Les confinements successifs ont fait muter le groupe britannique en une année à peine. Crawler est le manifeste d’un groupe qui, quand on le pense arrivé proche du sommet de son style, en découvre un nouveau plus haut encore, et l’atteint avec brio. Très différent d’Ultra Mono, on ne peut dire qu’il soit réellement meilleur, ce qui est certain en revanche, c’est qu’il est excellent.

Beaucoup plus introspectif, Joe Talbot expie, nous livre le catharsis vigoureux de vingt ans de traumatismes.
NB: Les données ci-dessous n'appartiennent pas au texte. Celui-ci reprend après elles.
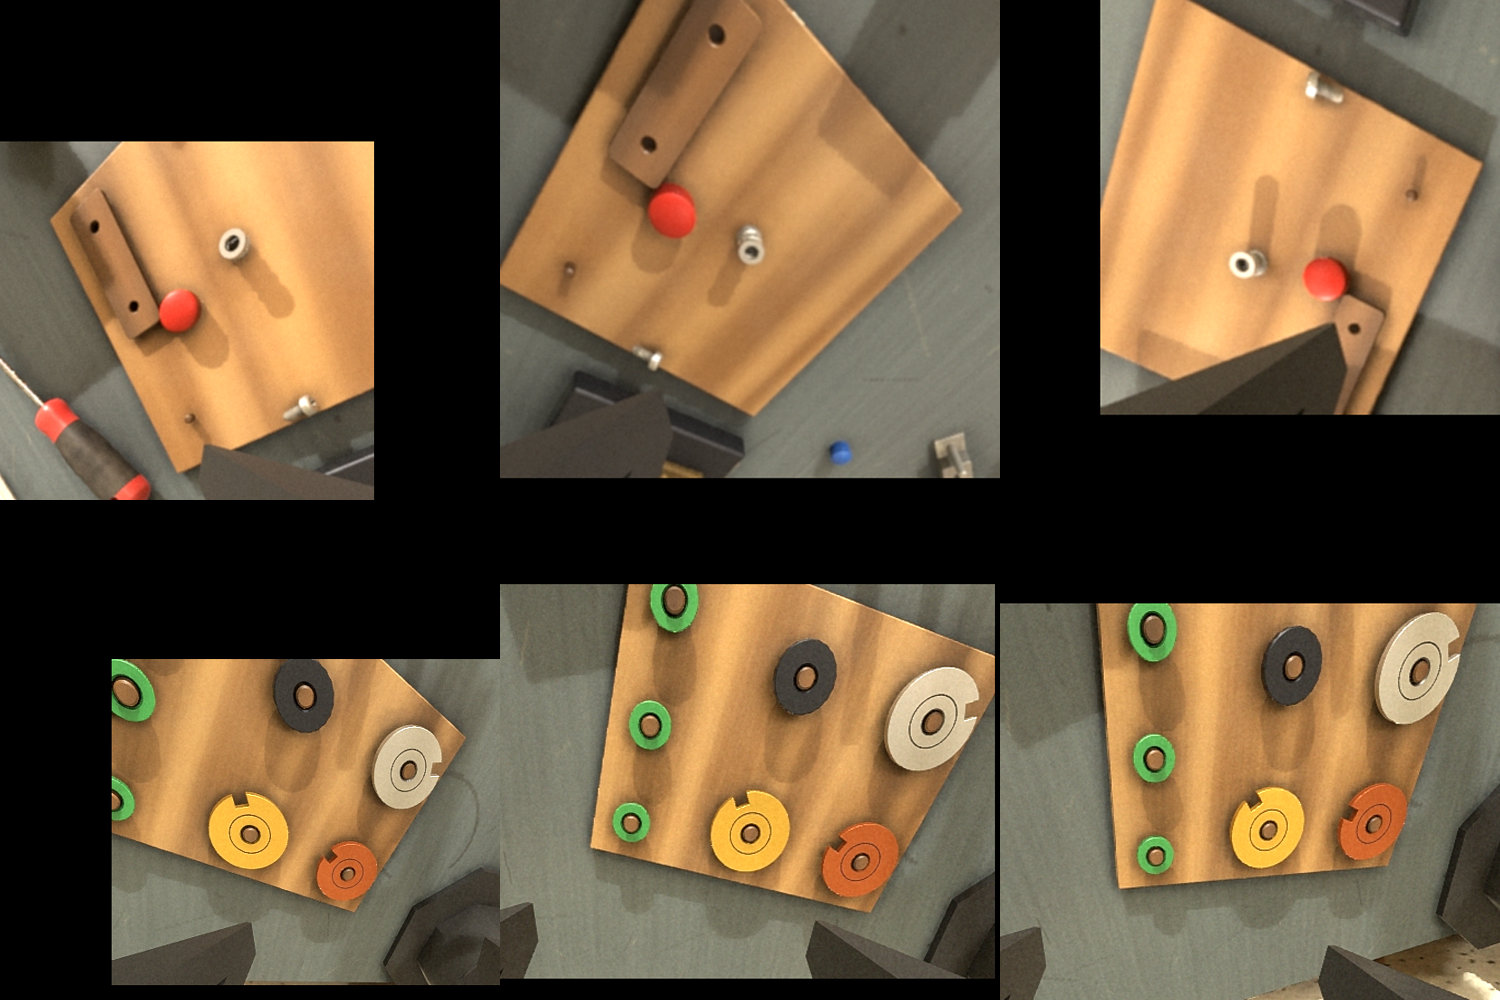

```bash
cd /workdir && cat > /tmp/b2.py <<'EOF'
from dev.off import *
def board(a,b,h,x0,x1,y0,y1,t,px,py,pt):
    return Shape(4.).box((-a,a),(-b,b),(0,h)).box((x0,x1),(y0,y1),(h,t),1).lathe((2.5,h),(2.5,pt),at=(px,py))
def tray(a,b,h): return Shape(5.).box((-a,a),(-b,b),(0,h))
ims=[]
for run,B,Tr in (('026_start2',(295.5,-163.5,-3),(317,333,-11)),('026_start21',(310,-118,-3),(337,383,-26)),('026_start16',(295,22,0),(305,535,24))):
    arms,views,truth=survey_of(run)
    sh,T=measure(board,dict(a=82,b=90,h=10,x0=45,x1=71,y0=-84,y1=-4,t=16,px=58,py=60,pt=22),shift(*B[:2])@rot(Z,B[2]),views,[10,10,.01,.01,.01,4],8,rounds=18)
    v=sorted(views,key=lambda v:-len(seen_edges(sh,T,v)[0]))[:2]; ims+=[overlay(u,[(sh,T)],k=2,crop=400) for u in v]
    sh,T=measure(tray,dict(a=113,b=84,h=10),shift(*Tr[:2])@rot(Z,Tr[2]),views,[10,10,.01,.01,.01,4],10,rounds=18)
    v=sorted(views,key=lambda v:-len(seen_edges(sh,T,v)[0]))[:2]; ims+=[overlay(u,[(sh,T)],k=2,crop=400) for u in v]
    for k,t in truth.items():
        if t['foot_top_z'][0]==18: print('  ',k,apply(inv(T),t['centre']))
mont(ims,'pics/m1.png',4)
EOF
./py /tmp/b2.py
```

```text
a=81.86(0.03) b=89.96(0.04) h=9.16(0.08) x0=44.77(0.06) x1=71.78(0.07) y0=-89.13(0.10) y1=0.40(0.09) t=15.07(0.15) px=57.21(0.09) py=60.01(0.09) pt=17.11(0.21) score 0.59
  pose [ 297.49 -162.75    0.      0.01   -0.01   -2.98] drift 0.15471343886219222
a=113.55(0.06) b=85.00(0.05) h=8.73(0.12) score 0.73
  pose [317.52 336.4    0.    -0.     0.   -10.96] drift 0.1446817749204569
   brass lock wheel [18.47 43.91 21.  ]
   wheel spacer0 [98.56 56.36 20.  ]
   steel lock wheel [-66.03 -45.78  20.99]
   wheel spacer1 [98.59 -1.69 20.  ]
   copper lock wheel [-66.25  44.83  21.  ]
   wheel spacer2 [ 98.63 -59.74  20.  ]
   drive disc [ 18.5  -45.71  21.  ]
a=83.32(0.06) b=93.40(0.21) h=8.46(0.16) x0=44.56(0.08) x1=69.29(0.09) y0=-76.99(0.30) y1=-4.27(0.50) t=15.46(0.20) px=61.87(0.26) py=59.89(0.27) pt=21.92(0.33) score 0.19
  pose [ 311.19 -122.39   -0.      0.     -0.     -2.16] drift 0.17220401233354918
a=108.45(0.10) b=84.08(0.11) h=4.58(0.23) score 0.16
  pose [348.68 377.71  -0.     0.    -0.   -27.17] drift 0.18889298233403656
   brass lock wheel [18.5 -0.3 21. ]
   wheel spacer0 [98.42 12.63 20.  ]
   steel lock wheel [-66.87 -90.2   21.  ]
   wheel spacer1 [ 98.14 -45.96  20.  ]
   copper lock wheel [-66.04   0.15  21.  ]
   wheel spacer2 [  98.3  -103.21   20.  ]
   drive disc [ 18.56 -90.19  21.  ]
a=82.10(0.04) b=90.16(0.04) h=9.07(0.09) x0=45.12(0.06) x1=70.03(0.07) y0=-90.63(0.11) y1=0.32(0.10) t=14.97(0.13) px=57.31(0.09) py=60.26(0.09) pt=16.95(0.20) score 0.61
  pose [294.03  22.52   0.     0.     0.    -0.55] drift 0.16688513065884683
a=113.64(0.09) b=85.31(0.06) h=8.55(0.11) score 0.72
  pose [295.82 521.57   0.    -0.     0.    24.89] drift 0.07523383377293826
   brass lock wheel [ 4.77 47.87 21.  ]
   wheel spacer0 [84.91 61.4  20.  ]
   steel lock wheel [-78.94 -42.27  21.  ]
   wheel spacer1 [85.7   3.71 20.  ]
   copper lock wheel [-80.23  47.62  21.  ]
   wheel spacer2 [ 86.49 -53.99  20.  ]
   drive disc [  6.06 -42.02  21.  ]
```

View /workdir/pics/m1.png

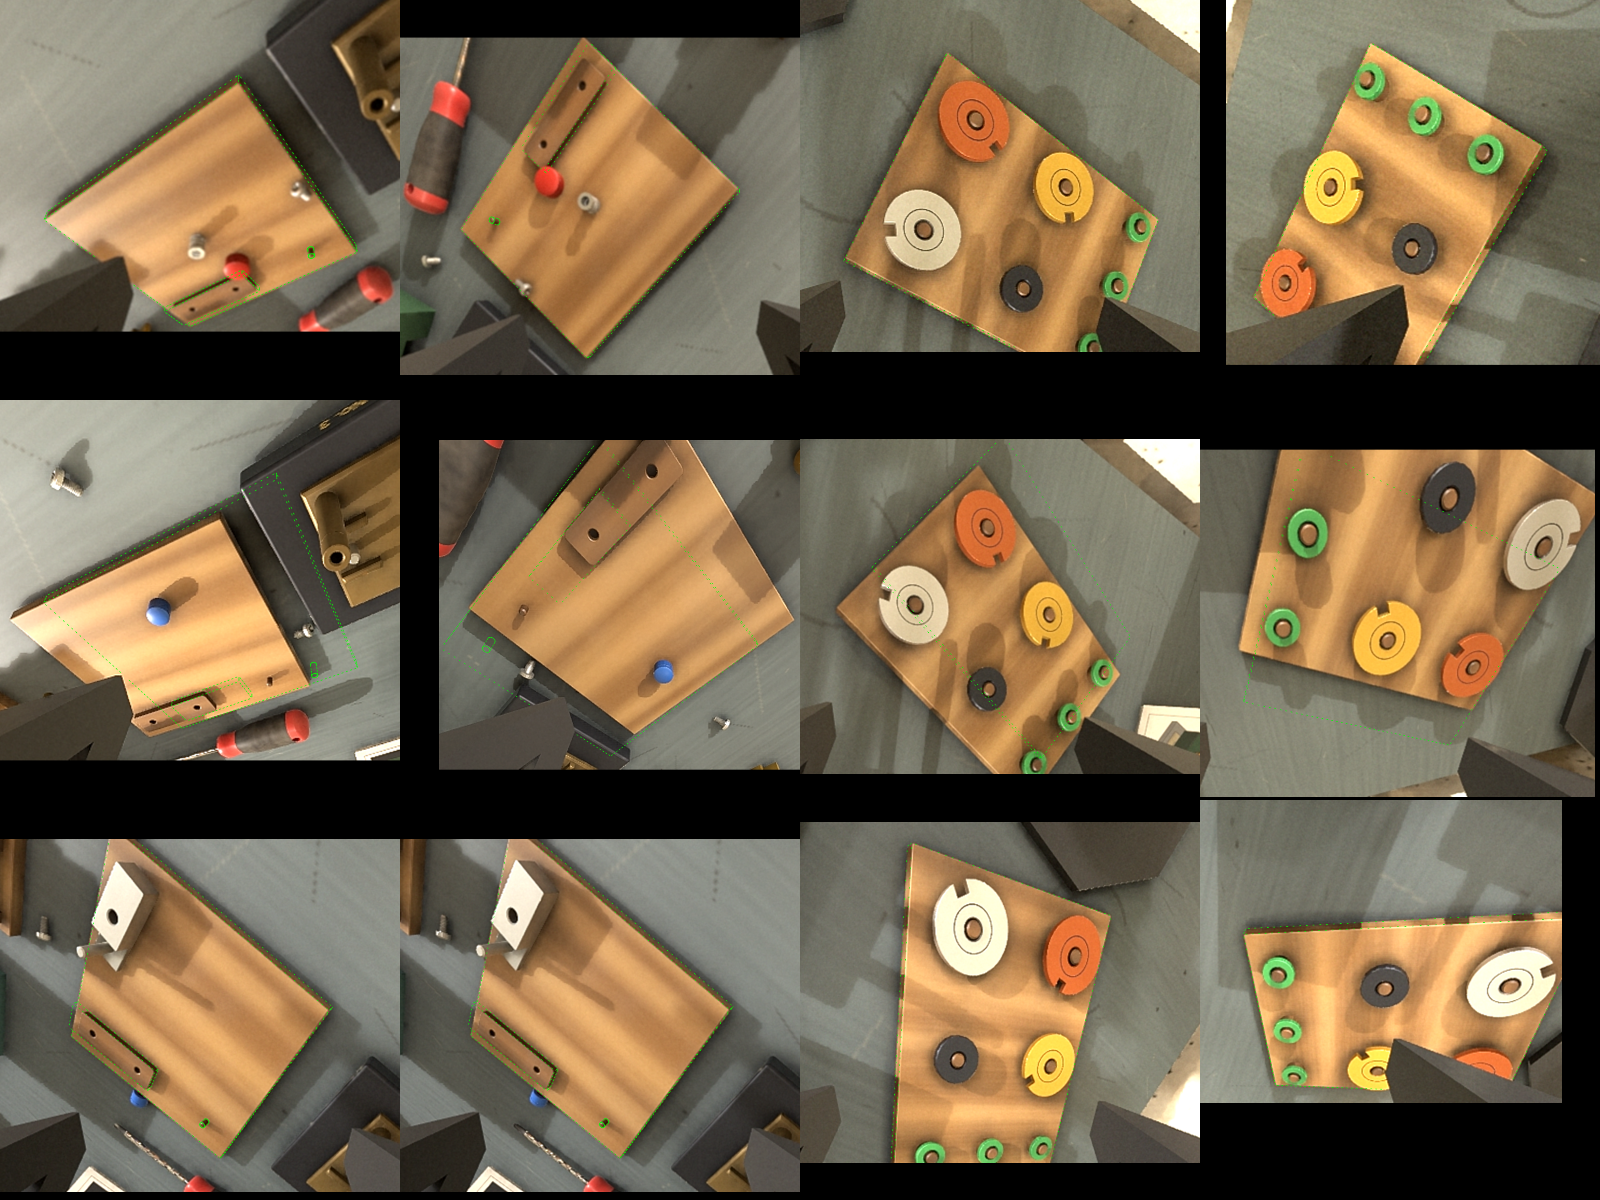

Les instrumentations sont pléthoriques, sauvages, un énorme direct du droit en pleine face, pourtant, on se surprend à tendre l’autre joue. Le son du groupe est devenu massif, toujours sans concession, maintenant plus Post-Rock que Punk, peut-être même plus Post que Rock. En effet, les musiciens d’Idles s’amusent de sonorités rarement entendues sur des instruments pourtant

exploités jusque la moelle. La tension n’est jamais relâchée, chaque piste fait évoluer Crawler, par conséquent, l’oreille ne se lasse à aucun moment, trois-quarts d’heures d’une musique débordante d’énergie, une fougue électrique, électrisante même, un orage puissant avec quelques fois une belle éclaircie.

Le groupe a fini de défoncer toutes les barrières musicales qu’ils avaient pu rencontrer jusqu’alors, The Beachland Ballroom en est le plus bel exemple. Je pense qu’il sera bientôt difficile – et vain – de tenter de ranger le groupe dans une case ou un genre, ce qui place IDLES en précurseurs dans un Art en pleine mutation.